Descriptive statistics were used to describe the characteristics of the cohort, cases and matched controls. Continuous variables were described as mean and standard deviation (SD), qualitative variables were summarized using frequencies and percentages.

A Cox proportional hazard regression model, with stratification on matched pairs, was used to investigate the association between triptan exposure and outcomes. Univariate analyses were first performed to select the variables with a P value < 0.20, followed by a multivariate approach using backward selection and P value < 0.05 for statistical significance. Relevant interactions between covariates were checked. Proportional hazard assumption was tested for all covariates using interaction with time. The crude and adjusted hazard ratios (HRs) and their 95% confidence intervals (95% CI) were estimated.

Complementary analyses were performed on triptan exposure modelling, using cumulative triptan exposure since index date and considering triptan exposure as a time-varying variable. Sensitivity analyses were performed because the uncertainty related to definition of triptan exposure by adding 7, 14 and 28 days to the triptan duration (in DDD) and considering 7, 14 and 28 after the day of dispensing instead of exposure in number of DDD.

For the secondary analysis: CCO and SCCS

A conditional logistic regression model was used to estimate odds ratios (ORs) and their corresponding 95% CI in the CCO analysis, adjusted on the predefined covariates. A control-crossover analysis was performed to take into account the temporal trend of triptan use. This control sample included event-free triptan users matched with cases by age, sex and Charlson score (1:1). Index date (date of matching), case and control periods were the same as those in the CCO. This method estimated the odds ratio of the triptan-dispensing trend from 2011 to 2014.

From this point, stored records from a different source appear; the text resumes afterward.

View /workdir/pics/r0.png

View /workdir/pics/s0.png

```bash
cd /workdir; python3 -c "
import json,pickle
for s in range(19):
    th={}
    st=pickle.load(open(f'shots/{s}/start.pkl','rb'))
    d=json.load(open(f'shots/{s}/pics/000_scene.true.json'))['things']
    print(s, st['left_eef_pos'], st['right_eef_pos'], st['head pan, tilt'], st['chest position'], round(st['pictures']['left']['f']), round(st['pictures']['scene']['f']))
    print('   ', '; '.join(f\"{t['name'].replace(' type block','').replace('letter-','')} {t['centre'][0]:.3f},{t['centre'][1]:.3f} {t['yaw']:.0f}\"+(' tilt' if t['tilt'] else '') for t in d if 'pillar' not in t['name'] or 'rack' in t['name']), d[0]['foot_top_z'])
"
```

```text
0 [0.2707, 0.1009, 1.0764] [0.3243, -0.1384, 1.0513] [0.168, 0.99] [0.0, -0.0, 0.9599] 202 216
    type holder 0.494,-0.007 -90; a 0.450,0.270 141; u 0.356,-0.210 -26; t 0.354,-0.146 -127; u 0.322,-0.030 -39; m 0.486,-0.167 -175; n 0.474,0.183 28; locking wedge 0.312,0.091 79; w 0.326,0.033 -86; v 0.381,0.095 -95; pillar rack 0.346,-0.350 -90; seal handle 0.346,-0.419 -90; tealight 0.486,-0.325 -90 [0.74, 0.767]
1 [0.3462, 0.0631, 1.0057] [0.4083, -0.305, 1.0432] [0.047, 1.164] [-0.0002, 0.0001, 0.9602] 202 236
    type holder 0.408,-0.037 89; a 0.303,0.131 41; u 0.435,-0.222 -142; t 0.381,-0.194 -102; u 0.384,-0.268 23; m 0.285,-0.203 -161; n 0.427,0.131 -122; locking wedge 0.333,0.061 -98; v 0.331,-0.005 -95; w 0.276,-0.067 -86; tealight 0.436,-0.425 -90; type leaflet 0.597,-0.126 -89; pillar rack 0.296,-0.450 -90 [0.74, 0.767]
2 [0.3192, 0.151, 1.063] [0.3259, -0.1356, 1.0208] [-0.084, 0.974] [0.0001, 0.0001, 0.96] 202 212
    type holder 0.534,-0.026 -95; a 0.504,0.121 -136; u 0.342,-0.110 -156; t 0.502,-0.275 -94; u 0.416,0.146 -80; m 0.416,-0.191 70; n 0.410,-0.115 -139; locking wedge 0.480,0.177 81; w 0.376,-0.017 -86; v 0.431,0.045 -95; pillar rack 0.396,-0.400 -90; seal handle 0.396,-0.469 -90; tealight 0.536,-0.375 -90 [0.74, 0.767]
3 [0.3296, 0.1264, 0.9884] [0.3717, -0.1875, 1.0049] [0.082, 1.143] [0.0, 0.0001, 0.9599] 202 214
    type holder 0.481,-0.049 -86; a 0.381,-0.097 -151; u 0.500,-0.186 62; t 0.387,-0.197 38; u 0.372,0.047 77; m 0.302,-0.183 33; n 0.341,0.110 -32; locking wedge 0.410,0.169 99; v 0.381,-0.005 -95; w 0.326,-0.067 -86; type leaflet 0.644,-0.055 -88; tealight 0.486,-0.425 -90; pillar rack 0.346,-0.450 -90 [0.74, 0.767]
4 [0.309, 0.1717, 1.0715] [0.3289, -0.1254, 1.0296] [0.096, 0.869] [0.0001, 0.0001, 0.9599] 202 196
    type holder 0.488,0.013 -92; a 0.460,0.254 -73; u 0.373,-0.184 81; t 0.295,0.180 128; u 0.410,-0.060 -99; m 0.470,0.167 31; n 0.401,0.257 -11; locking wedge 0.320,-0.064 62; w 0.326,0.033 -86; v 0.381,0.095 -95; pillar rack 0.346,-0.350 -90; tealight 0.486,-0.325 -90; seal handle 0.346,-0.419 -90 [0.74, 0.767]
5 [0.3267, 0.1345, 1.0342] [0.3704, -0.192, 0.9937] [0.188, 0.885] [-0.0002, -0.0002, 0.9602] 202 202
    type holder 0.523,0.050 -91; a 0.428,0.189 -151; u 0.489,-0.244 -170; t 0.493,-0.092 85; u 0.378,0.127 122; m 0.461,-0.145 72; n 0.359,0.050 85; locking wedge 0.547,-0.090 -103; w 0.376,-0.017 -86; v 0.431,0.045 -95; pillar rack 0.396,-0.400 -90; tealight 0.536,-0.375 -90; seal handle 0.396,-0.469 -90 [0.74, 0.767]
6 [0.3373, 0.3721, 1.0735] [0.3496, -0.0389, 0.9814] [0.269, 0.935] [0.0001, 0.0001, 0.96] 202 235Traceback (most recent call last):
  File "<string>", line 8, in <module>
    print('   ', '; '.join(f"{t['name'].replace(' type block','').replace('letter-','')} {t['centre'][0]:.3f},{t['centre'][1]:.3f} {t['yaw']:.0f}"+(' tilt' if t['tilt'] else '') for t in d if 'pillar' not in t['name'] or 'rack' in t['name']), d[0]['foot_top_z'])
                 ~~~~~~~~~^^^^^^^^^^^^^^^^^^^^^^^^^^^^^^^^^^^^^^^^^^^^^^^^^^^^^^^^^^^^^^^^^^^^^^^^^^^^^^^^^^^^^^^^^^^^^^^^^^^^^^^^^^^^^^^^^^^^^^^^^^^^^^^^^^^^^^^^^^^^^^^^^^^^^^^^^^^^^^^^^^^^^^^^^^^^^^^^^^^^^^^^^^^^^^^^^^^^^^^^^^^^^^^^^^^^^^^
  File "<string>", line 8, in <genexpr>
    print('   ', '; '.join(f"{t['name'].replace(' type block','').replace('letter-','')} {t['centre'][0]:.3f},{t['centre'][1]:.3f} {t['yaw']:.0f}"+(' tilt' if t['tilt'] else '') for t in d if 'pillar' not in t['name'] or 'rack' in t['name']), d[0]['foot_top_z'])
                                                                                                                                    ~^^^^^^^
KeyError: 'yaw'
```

In the SCCS analysis, the relative risk was estimated using a Poisson regression model, through the standard and pseudo-likelihood methods. The standard method took into account all exposure periods and events occurring during these periods. The pseudo-likelihood method took into account only the exposure periods before the event. Subsequent exposure periods were redefined as part of the baseline period and the number of events occurring during those exposure periods was adjusted to the number of events occurring in the baseline period.

The events of interest were analyzed simultaneously and separately (cardiac and cerebral events), to investigate whether the effect of triptans on receptors 5HT1B/D in different arteries may differ.

Sensitivity analyses were performed, by adding 7, 14 and 28 days to the period of exposure in the CCO and by excluding patients exposed to opioids in the SCCS All statistical analyses were performed using SAS 9.4® (SAS® Institute Inc, Cary NC, USA).

Data protection and ethics

This study protocol was approved and received all mandatory authorizations according to the French regulations (Institut des Données de Santé approval in June 2014 and Commission Nationale de l’Informatique et des Libertés authorization in December 2014). Given that data are anonymous, no informed consent was required for studies based on French health insurance databases. This study, called TRUE for « Triptan Use and serious vascular events elderly over 65 years », was registered in the post-authorization survey registry of the European Network Centers for pharmacoepidemioly and Pharmacovigilance (ENCePP) coordinated by the European Medicine Agency (EUPAS n°8976).